A NORTHAMPTONSHIRE ARTIST

From Sir Gyles Isham, Bt.

Sir,—Your recent articles on my home, Lamport Hall, have prompted me to send you a photograph of an unusual painting preserved here. It represents the Lamport village choir, in the days when lack of organs forced the villagers not only to provide the singers but also the orchestral accompaniment. The men are all portraits, and the names are recorded on the back of the frame. They are all local people. The picture was painted about 1825 and the artist was the schoolmaster at the time, George Clarke, who has drawn his own portrait (the 'cellist). George Clarke, indeed, deserves more than a passing mention. He was born on February 28, 1790, at the School House, Hanging Houghton, a school founded by the terms of Sir Edmund Isham's will, and of which his father, Joseph Clarke, was the first recorded schoolmaster (appointed 1780). When his father died (1818), George Clarke succeeded him as schoohmaster, a position he held till 1832, when he resigned and went to live in the neighbouring village of Scaldwell, where (in the words of the late Christopher Markham in an article in Northamptonshire Notes and Queries, No. 2, Vol. IV, October, 1912) "he devoted himself to drawing as a means of livelihood, visiting every town and village in this and parts of the neighbouring counties, and making sketches of the principal buildings.' Mr. Markham recorded his interest in music and that he used to play the bass viol often in Scaldwell Church, as well as composing Church music. "Whilst living at Hanging Houghton," wrote Mr.

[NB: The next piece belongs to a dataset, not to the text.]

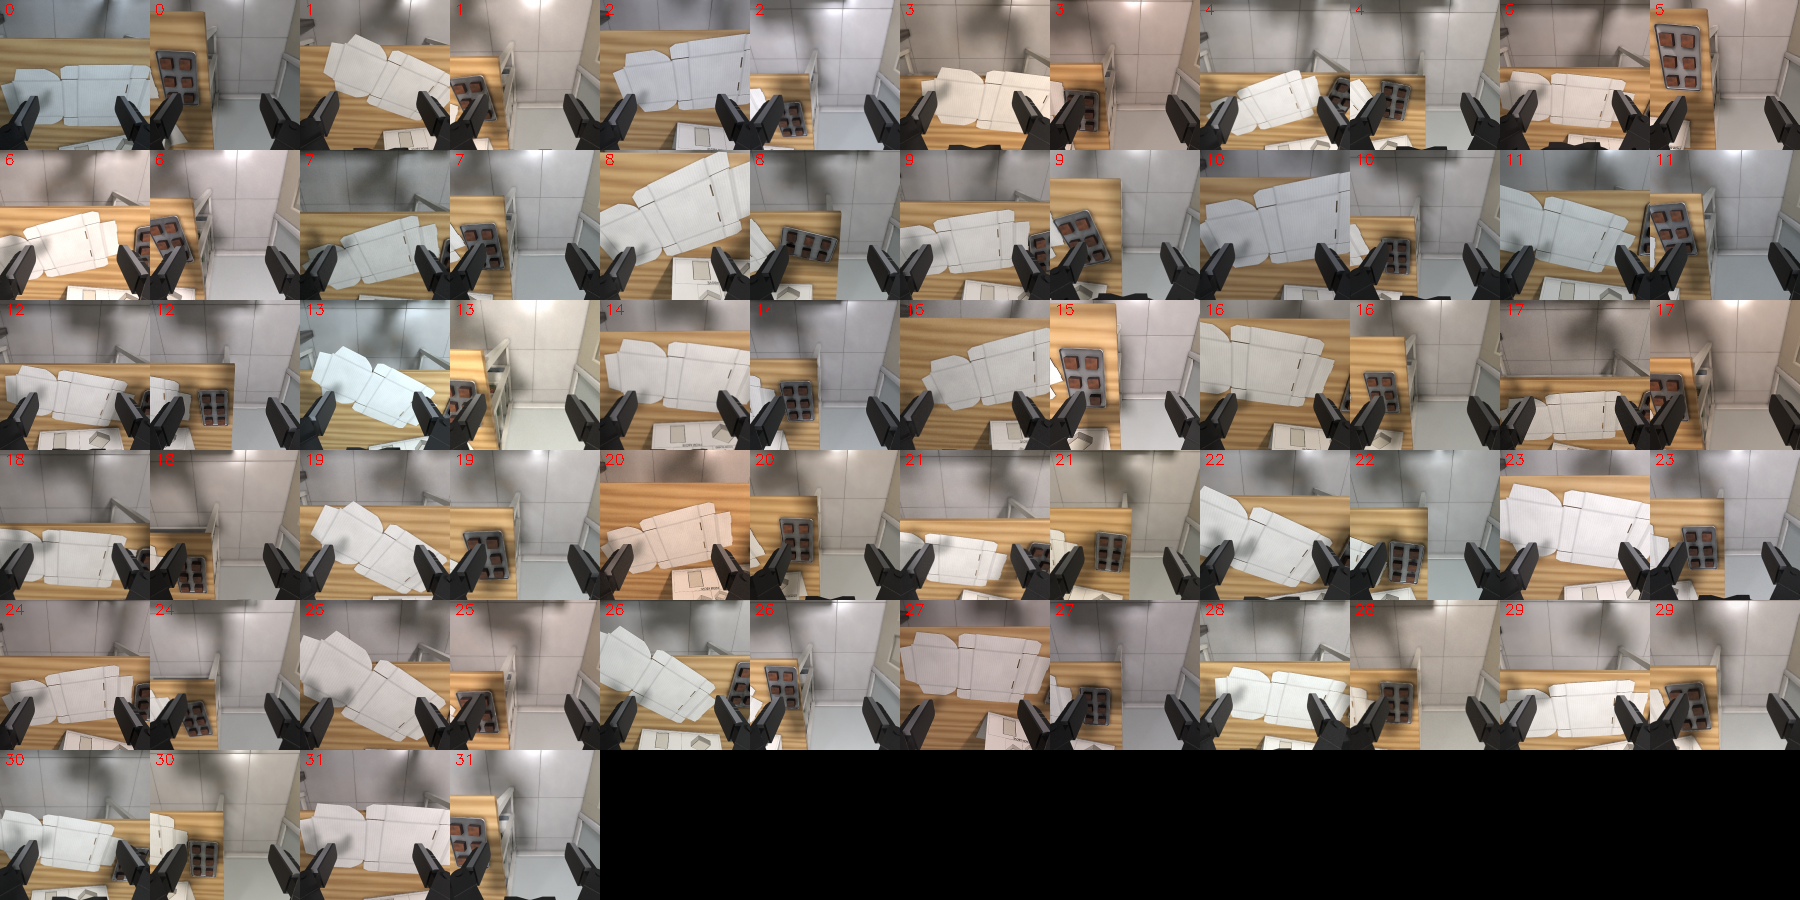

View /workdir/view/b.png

Markham, "he took a sketch of the Lamport choir, including a good likeness of himself playing the violincello."  Towards the end of his life Clarke became very eccentric, and in 1876 he was found exhausted in a field where he had collapsed and later died.

A letter to Country Life, circa 1914.

A significant portion of George Clarke's work is archived at the N.R.O.  Also available are some un-indexed photocopies along with occasional amnesia as to the whereabouts of the originals.